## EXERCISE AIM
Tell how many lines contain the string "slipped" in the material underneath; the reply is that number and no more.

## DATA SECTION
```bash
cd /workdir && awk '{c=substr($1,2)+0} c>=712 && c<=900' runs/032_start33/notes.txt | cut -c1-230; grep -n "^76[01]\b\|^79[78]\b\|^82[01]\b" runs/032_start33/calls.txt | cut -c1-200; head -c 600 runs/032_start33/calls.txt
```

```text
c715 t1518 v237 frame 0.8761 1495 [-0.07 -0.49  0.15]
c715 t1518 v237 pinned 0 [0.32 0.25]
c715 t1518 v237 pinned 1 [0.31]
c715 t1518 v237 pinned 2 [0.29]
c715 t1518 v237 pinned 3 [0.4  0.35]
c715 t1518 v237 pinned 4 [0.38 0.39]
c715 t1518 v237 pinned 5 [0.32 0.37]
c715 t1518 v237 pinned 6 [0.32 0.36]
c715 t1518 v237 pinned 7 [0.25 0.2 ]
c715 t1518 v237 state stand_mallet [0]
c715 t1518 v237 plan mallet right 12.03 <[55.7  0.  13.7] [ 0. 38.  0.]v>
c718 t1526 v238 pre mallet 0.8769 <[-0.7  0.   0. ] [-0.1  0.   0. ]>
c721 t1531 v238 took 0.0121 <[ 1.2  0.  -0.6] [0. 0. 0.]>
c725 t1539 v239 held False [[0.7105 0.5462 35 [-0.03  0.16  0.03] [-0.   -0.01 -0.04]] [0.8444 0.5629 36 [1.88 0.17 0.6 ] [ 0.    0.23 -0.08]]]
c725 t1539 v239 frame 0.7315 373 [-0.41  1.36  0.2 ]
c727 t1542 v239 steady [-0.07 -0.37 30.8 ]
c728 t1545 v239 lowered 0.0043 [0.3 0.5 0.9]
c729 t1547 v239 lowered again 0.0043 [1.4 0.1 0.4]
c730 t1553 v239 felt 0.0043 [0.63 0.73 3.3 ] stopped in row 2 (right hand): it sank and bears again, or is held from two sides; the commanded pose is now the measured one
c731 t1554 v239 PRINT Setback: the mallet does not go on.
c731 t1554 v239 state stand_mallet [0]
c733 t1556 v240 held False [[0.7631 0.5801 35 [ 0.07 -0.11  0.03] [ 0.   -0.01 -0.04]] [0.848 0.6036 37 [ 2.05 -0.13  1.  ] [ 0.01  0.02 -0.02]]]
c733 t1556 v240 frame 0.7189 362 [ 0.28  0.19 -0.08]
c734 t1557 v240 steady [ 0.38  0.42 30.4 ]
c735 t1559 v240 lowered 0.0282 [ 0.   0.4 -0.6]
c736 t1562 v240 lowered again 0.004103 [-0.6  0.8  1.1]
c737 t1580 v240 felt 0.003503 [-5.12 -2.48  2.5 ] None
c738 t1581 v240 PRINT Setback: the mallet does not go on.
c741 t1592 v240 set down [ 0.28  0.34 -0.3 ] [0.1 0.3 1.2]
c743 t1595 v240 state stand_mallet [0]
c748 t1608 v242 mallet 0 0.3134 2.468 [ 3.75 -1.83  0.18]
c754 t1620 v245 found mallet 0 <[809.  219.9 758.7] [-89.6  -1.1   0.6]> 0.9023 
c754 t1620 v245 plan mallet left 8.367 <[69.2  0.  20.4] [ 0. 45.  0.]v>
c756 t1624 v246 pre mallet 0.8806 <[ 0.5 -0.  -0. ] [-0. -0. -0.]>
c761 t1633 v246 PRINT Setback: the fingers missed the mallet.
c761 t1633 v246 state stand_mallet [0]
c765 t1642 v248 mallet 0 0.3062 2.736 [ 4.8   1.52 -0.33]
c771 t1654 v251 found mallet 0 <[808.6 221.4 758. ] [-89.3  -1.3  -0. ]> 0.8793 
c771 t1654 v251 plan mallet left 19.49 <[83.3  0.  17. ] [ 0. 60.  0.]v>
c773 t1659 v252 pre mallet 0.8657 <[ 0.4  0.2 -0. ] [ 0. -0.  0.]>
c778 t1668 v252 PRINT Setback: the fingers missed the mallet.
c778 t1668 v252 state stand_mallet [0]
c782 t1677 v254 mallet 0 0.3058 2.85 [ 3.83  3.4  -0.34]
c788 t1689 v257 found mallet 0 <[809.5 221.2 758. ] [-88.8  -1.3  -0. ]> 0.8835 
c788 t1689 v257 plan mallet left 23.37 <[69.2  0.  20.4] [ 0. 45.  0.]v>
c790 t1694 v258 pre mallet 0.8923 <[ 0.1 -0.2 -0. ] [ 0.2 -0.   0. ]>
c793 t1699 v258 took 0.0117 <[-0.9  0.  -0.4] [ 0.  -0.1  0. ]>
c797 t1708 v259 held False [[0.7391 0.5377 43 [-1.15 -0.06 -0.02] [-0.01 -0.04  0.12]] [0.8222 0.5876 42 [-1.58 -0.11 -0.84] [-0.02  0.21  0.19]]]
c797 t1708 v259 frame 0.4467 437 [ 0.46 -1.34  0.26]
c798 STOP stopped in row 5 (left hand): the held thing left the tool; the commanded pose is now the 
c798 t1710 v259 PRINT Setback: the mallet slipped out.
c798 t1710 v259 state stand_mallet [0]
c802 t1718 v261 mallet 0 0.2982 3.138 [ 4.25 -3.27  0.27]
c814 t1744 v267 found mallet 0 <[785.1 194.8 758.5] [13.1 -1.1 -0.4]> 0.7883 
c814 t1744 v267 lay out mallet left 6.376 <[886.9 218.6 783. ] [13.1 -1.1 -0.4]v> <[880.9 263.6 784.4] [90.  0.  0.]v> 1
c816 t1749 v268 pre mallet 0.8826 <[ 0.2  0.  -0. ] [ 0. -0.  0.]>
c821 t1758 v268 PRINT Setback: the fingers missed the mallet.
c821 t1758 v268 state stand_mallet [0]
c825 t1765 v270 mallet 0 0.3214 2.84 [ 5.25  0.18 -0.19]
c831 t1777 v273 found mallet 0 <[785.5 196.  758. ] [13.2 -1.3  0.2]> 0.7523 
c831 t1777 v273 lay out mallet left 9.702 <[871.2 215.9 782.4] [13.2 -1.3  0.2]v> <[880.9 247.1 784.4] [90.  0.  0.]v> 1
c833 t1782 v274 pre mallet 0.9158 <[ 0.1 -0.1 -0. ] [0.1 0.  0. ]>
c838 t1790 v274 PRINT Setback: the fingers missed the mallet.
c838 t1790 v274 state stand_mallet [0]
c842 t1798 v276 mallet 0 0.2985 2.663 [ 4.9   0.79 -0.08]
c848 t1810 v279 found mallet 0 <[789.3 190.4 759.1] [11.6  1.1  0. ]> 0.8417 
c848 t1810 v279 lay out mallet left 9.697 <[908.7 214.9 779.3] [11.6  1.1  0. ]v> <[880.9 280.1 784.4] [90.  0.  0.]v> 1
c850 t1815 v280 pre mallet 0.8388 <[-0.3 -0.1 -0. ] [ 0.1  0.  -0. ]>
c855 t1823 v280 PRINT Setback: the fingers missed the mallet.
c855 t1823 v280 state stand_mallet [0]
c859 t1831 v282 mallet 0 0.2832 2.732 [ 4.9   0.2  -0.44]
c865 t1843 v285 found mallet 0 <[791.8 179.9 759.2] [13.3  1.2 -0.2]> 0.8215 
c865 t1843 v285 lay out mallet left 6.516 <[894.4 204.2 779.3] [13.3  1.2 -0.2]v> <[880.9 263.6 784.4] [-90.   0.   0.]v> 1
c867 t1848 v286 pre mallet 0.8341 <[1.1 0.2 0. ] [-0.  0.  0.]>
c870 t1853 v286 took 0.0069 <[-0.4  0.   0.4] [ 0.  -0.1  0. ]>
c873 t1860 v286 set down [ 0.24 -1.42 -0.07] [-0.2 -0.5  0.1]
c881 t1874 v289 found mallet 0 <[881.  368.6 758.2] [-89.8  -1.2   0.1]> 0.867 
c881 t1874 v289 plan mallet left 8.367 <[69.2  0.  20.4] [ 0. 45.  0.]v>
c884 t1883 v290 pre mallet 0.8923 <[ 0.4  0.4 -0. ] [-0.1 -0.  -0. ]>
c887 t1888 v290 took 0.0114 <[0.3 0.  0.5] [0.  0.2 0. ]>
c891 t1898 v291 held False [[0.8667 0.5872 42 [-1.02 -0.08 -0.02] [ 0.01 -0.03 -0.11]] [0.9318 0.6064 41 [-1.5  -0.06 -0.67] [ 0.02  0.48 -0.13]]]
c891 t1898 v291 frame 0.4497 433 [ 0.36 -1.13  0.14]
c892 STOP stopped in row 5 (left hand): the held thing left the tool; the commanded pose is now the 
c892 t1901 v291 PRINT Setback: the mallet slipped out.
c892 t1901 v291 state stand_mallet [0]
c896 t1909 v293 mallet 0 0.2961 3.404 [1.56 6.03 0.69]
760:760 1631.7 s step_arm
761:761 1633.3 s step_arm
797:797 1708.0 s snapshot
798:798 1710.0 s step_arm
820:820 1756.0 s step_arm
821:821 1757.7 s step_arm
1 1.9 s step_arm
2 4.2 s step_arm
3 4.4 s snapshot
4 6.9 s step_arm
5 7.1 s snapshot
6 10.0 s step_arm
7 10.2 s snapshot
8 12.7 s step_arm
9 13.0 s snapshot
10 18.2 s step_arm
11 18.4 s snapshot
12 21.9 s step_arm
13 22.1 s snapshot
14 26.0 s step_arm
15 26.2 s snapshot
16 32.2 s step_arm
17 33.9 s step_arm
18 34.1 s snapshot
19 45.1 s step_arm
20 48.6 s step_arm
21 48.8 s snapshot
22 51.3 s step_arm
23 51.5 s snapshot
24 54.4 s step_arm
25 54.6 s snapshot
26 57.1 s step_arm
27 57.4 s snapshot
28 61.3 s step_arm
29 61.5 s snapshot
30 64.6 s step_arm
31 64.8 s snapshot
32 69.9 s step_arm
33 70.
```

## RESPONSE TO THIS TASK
2